After claiming he invented Facebook, Aaron Greenspan now says he has successfully sued Google. At a Northern California court earlier this week, Mark Zuckerberg's ex-Harvard classmate won $761 from the world's largest ad broker.

Greenspan made headlines back in the fall of 2007 and the spring of 2008 after claiming that he created Facebook at Harvard - not Facebook CEO Mark Zuckerberg and not the founders of ConnectU, who recently won a $60 million settlement in suing Zuckerberg and company for allegedly copying their idea.

One of those Greenspan headlines appeared on The Register. And after reading this headline, Greenspan declined to speak with us about his Google suit. But he details the kerfuffle in a recent piece on The Huffington Post.
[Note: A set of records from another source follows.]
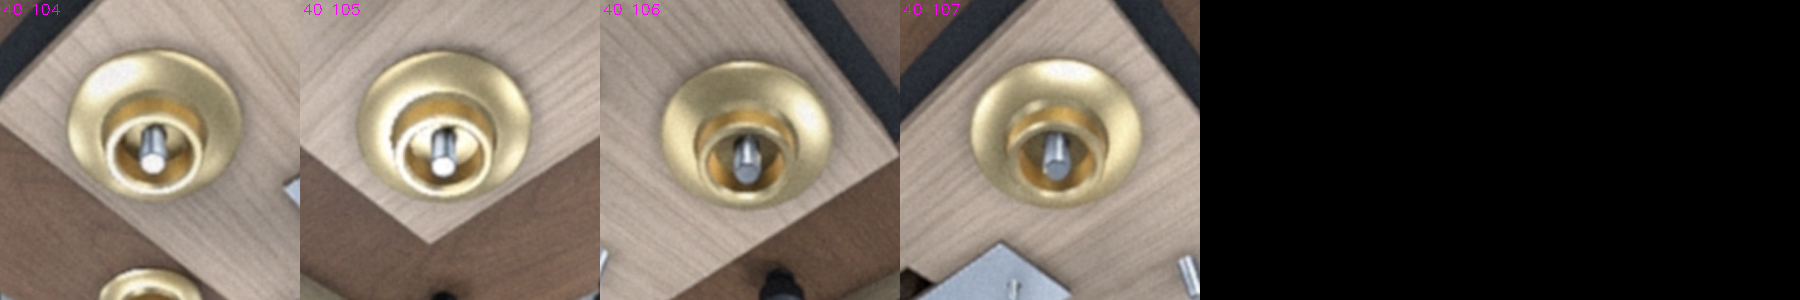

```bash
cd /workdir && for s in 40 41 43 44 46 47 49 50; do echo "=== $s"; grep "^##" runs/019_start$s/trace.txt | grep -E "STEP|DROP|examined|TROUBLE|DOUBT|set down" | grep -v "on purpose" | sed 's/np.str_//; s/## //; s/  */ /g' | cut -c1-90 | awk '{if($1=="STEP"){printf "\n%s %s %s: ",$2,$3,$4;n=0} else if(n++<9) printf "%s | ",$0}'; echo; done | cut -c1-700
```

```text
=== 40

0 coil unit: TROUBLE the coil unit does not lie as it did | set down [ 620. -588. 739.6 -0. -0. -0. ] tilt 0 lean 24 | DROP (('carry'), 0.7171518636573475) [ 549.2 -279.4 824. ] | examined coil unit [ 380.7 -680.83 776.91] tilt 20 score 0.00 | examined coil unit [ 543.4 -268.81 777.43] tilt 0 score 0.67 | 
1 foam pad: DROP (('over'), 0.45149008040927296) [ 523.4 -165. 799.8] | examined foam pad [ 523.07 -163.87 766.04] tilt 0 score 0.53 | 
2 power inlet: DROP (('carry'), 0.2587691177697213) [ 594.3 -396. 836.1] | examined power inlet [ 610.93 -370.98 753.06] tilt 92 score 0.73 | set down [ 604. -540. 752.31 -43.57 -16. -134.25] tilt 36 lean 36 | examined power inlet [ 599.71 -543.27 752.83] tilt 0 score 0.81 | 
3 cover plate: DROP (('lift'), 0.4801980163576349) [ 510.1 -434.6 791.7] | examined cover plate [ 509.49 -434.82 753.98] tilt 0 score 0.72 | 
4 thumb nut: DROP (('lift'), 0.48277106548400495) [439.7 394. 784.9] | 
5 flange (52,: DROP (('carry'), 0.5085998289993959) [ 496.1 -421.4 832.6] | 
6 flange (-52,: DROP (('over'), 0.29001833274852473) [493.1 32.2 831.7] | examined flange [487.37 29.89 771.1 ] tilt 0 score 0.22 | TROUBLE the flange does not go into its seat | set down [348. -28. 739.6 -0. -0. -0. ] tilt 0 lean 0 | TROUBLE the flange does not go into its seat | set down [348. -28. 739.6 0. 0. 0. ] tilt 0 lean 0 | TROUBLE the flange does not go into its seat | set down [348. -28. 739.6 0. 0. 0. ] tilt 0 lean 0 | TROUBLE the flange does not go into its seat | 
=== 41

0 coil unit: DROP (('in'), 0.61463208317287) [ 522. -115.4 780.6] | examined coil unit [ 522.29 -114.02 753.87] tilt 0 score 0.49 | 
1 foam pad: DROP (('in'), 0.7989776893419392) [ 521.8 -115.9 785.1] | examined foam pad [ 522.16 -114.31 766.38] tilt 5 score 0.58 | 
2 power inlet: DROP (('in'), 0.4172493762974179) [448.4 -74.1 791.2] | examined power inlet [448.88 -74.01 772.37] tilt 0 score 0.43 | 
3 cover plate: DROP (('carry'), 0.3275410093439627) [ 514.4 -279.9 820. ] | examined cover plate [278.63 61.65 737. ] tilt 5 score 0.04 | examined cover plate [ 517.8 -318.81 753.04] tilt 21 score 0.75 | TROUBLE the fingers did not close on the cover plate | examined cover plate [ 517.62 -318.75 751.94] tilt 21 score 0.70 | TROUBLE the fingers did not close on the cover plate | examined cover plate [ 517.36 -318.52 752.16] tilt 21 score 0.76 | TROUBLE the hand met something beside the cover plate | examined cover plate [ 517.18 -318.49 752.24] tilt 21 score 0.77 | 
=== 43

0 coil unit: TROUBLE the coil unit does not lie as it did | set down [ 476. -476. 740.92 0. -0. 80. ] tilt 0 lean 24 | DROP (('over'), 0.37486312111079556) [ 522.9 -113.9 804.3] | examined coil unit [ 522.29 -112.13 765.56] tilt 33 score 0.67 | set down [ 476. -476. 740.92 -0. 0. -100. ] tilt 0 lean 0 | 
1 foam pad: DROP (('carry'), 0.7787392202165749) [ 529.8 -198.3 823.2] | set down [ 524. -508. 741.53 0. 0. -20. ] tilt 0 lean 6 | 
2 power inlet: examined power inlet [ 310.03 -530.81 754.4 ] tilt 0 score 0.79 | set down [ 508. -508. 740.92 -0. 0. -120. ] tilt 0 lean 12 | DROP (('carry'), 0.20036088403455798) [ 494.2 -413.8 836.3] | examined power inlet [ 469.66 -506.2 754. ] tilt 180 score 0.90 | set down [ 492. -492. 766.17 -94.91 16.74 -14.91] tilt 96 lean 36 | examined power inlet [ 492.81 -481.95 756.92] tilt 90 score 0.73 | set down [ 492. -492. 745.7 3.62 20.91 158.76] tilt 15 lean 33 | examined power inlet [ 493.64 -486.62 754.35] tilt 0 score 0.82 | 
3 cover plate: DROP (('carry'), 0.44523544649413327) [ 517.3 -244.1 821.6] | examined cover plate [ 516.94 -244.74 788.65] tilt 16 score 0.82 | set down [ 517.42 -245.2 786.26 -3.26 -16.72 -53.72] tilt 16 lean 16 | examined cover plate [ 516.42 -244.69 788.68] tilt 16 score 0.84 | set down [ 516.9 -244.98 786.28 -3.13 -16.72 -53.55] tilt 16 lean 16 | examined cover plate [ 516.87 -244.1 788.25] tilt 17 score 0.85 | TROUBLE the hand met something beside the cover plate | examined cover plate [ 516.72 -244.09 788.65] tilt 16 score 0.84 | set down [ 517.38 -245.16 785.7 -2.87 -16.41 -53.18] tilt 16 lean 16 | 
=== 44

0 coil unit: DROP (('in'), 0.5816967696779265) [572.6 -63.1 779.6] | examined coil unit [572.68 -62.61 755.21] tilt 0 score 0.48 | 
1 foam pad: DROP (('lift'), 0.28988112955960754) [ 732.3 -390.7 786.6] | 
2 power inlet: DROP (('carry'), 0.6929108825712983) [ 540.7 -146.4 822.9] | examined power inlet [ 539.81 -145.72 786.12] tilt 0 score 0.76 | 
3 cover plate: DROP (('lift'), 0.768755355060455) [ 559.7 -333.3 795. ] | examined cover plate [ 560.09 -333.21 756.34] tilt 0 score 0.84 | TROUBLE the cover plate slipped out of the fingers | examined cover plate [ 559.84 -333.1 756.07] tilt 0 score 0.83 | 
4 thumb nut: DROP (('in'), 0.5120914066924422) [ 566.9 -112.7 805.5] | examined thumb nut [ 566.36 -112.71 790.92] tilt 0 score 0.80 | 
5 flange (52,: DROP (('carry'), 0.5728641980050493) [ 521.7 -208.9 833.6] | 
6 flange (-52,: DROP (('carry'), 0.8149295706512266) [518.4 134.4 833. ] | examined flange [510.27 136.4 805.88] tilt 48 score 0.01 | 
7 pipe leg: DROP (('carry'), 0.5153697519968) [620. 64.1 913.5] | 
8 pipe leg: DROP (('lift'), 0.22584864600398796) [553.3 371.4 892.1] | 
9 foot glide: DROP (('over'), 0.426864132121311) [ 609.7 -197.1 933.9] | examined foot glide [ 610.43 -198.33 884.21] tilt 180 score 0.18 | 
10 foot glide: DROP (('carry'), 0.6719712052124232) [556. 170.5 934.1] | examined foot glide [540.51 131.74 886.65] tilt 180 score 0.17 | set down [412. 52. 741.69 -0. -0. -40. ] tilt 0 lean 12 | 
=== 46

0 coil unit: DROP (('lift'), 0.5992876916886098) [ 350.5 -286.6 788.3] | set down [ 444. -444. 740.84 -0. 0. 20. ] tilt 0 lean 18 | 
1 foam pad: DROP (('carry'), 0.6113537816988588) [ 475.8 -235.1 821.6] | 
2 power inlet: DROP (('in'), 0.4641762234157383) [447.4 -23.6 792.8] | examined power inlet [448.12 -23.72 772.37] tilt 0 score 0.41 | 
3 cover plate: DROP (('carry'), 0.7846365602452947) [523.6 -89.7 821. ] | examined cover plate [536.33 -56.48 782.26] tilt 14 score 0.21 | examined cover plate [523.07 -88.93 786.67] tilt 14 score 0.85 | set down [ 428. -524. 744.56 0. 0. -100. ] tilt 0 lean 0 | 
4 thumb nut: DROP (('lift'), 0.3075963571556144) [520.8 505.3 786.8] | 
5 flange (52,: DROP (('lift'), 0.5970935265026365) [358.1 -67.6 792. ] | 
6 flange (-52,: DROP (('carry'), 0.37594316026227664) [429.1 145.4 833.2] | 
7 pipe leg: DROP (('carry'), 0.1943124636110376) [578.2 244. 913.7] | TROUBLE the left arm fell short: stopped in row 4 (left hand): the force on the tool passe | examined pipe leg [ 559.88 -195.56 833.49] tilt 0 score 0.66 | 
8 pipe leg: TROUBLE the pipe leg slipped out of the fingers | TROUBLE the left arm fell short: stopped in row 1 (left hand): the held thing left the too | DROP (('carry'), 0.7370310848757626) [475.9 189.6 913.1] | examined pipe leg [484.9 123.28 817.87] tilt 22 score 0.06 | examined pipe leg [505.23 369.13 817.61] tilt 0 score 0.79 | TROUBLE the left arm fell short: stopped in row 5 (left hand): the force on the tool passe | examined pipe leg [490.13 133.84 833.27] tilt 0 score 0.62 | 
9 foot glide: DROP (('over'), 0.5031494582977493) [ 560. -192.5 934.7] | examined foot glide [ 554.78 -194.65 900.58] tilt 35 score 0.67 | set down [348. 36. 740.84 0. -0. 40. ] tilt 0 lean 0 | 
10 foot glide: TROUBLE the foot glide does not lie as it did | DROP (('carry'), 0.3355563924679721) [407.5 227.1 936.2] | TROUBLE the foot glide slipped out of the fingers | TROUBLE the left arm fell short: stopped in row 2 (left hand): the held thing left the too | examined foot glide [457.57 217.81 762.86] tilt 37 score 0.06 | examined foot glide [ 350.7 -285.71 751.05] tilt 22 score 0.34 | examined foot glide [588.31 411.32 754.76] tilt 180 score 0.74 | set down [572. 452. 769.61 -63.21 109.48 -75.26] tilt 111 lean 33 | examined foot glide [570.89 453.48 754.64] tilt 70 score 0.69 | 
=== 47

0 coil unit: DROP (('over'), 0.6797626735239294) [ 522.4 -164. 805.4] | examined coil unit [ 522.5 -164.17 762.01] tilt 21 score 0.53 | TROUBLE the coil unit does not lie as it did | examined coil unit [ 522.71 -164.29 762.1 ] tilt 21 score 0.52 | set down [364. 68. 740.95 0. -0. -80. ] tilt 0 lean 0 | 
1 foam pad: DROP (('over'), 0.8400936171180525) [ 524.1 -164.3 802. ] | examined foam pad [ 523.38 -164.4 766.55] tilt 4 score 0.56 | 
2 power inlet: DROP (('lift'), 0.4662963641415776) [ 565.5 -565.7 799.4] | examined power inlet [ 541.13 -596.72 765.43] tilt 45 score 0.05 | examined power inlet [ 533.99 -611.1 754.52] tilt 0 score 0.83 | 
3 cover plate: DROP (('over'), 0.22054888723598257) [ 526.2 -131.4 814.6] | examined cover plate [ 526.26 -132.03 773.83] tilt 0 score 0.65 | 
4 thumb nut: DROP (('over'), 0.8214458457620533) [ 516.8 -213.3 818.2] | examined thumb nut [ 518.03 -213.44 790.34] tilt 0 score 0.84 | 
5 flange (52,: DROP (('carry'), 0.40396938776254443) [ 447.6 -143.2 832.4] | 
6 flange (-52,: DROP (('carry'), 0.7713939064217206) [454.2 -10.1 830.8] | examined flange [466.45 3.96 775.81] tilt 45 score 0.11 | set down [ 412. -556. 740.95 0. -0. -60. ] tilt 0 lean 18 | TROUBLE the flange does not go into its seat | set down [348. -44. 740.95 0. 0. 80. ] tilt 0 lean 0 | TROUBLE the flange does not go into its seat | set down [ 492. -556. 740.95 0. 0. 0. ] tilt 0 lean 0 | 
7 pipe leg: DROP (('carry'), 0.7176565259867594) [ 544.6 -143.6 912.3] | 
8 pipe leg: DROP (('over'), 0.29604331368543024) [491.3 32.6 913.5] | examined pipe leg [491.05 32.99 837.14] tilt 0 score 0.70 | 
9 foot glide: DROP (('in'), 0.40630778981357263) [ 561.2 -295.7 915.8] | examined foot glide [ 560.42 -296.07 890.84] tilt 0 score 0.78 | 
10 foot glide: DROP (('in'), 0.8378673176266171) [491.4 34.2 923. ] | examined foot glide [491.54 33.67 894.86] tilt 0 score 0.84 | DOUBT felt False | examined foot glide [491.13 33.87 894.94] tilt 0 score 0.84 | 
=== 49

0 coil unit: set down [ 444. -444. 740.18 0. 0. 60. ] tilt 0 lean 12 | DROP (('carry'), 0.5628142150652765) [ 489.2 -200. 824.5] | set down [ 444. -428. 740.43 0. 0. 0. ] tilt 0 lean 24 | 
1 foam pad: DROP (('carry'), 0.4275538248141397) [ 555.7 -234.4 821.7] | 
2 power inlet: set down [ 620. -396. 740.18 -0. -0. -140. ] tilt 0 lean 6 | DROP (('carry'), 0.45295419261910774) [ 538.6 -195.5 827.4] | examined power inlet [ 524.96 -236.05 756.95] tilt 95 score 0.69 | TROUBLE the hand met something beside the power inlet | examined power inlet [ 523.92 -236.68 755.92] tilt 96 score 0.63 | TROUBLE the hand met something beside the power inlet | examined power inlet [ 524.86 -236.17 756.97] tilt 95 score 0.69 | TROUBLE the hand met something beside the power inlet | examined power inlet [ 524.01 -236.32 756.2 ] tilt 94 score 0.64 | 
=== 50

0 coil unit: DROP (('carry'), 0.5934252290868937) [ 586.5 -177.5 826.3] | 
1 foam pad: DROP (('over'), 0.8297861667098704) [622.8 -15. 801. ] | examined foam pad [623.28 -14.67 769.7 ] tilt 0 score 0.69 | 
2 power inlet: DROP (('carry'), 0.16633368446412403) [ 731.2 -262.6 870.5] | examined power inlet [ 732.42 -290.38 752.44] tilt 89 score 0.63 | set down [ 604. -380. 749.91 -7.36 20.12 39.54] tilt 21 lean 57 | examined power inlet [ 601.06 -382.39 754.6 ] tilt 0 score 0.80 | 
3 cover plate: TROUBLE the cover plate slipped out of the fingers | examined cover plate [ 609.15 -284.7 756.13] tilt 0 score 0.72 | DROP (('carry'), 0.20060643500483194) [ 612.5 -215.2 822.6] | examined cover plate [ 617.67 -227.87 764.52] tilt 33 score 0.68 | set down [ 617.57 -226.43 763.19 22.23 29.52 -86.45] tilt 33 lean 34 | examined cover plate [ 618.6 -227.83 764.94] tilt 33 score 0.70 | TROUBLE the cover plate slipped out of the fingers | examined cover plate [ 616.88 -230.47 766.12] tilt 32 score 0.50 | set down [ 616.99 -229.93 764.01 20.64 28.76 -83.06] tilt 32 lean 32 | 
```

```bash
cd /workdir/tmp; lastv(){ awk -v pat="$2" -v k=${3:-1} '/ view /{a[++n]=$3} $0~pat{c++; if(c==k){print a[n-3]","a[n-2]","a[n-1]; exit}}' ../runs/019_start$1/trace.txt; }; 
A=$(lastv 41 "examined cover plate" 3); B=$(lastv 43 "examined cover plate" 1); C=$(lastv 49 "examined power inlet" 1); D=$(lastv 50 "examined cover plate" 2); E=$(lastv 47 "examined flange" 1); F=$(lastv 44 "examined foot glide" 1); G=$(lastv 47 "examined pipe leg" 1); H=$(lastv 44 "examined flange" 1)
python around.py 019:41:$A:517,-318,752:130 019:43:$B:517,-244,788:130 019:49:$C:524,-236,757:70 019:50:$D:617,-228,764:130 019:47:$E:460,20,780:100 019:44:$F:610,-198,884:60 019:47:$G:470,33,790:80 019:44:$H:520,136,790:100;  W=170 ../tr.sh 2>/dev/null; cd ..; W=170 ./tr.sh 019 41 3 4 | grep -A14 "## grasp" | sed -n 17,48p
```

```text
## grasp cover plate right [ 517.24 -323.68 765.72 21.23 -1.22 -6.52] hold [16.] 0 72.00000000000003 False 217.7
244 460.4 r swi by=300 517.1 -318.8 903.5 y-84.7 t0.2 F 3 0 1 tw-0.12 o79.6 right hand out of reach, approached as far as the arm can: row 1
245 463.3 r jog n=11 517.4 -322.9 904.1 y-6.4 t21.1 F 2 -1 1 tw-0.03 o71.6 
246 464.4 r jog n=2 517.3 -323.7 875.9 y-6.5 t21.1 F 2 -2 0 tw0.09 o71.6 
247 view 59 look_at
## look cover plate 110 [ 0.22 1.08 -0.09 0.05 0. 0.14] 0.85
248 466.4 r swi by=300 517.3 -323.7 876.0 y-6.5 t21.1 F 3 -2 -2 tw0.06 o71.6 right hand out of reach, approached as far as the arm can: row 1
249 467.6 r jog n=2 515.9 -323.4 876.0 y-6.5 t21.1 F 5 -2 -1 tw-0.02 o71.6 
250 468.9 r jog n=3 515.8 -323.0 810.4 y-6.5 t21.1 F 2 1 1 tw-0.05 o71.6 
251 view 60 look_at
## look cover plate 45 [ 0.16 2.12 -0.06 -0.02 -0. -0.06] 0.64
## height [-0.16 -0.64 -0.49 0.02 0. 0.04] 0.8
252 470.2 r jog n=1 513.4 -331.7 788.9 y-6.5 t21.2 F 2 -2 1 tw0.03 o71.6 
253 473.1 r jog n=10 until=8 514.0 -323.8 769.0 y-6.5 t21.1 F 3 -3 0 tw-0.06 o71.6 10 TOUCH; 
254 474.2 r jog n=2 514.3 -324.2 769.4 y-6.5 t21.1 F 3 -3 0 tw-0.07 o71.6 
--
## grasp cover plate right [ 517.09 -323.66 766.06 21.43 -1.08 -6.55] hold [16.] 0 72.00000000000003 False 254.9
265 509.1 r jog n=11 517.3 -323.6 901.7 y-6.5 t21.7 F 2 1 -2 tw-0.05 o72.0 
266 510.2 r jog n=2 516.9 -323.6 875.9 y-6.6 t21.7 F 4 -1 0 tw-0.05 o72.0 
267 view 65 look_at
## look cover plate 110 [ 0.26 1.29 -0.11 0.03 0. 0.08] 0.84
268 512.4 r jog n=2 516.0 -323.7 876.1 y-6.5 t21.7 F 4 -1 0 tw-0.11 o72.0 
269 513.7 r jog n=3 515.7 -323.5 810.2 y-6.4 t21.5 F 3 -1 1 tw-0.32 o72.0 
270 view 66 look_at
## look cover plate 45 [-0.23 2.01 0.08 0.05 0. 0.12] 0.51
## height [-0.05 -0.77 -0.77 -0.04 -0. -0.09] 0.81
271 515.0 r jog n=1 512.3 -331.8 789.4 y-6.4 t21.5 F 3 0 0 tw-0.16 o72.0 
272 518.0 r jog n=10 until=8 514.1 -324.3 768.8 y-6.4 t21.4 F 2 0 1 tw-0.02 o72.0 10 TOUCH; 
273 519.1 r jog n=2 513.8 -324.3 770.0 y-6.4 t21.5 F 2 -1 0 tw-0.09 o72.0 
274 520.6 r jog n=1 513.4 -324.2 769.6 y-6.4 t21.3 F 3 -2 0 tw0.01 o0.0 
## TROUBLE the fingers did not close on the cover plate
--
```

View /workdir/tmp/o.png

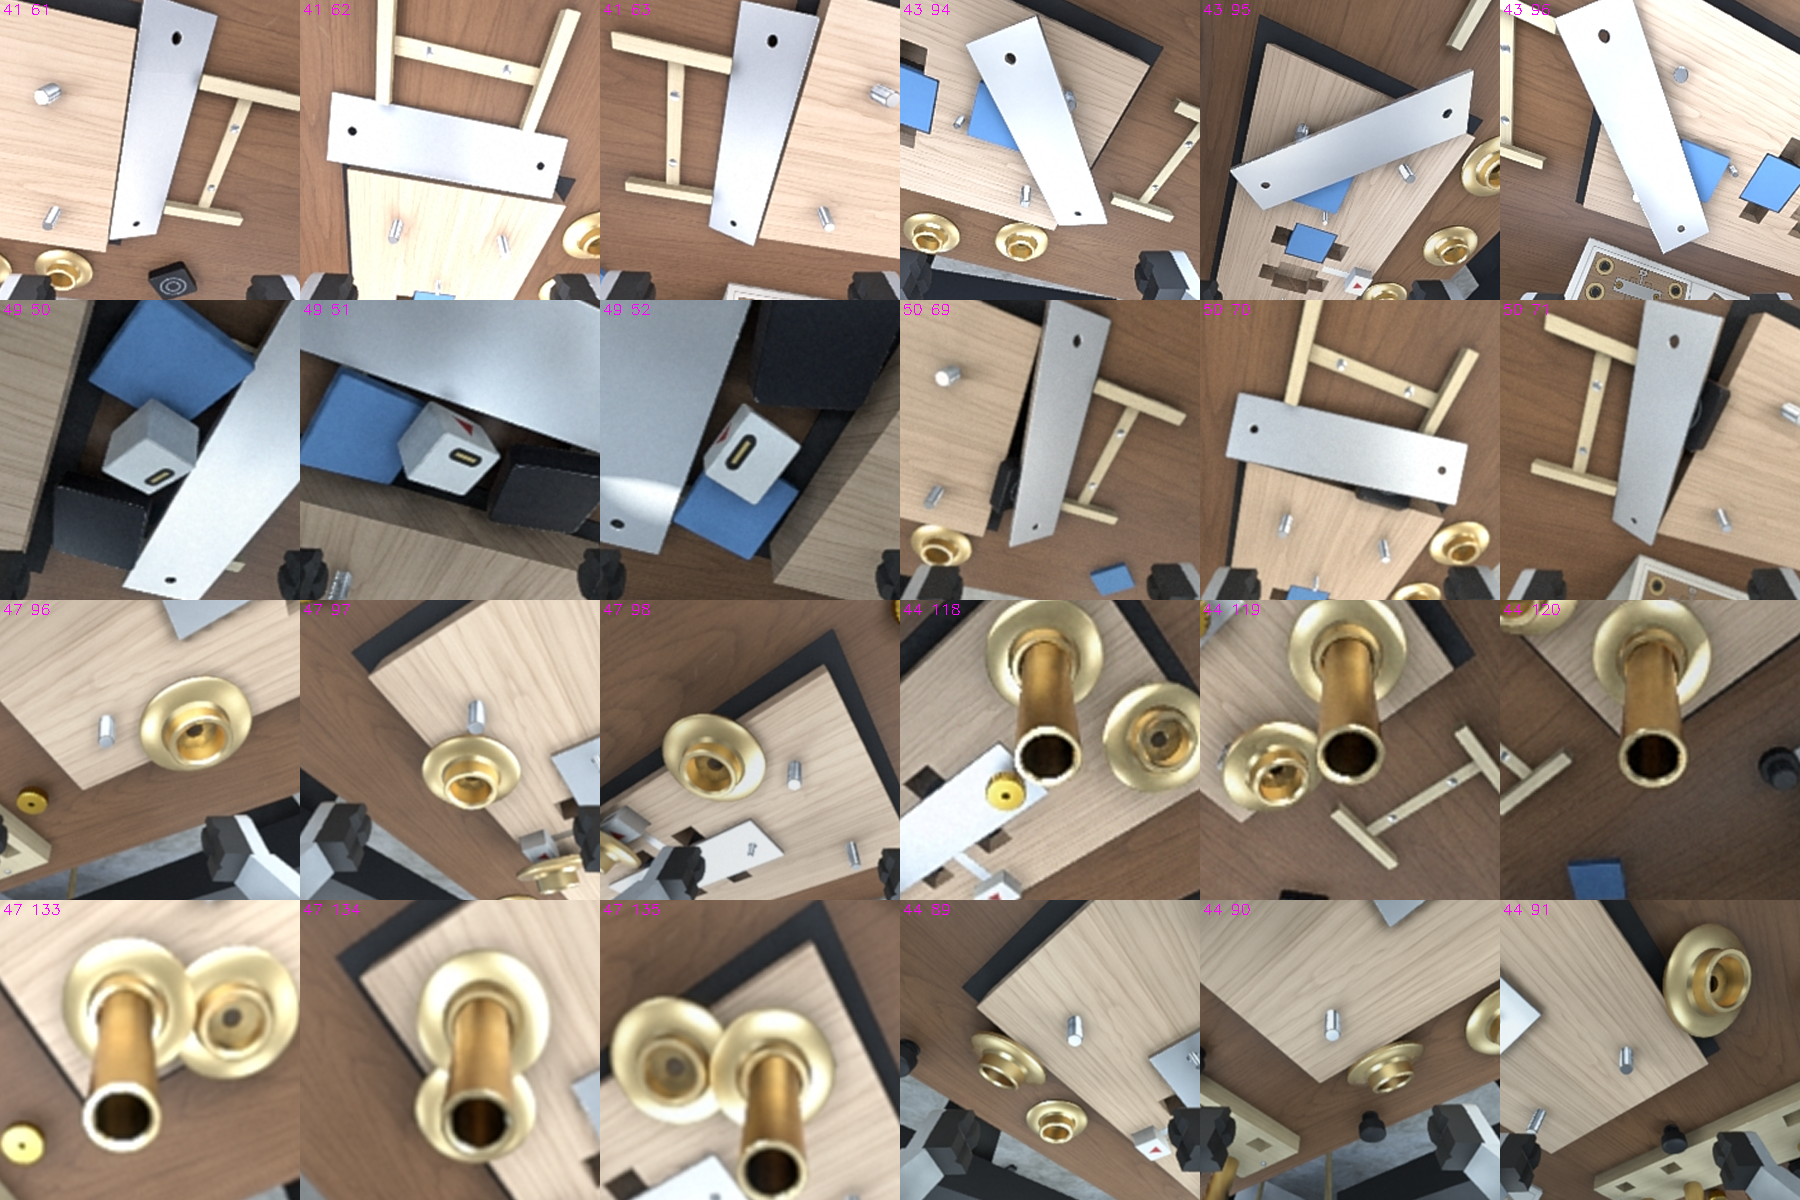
Famously, Greenspan has written a tome entitled Authoritas: One student's Harvard admissions and the founding of the Facebook era, in which he claims to set the Zuckerberg record straight. He hoped to advertise the book via Google search ads. But Google wouldn't let him post ads against searches that included the word Facebook. Facebook, Google told him, is a trademark registered to Facebook.

So Greenspan filed a petition with the US Patent and Trademark Office, claiming prior use and accusing Zuckerberg and Facebook of fraud. He suspects that Facebook lobbied Google to keep him from serving ads on Facebook keywords.

The petition is still pending.

In the meantime, Greenspan signed up for the other side of Google's advertising equation, AdSense, which allowed him to post ads on his own site. At least for a while. In early December, the Mountain View Chocolate Factory summarily canceled his AdSense account, claiming his membership in the program "posed a significant risk to our AdWords advertisers."

Such language is often used when Google suspects AdSensers of click fraud. And apparently, Greenspan was serving ads from a so-called parked domain - a site that includes nothing but ads. Though this is par for the course on Google's scam-enabling AdSense for Domains operation, it's verboten on the ad broker's primary AdSense network.

But in typical fashion, Google did not give a reason for the termination. With its terms of service, Google reserves the right to axe AdSense members for "any reason." And this happens often, particularly when click fraud is suspected.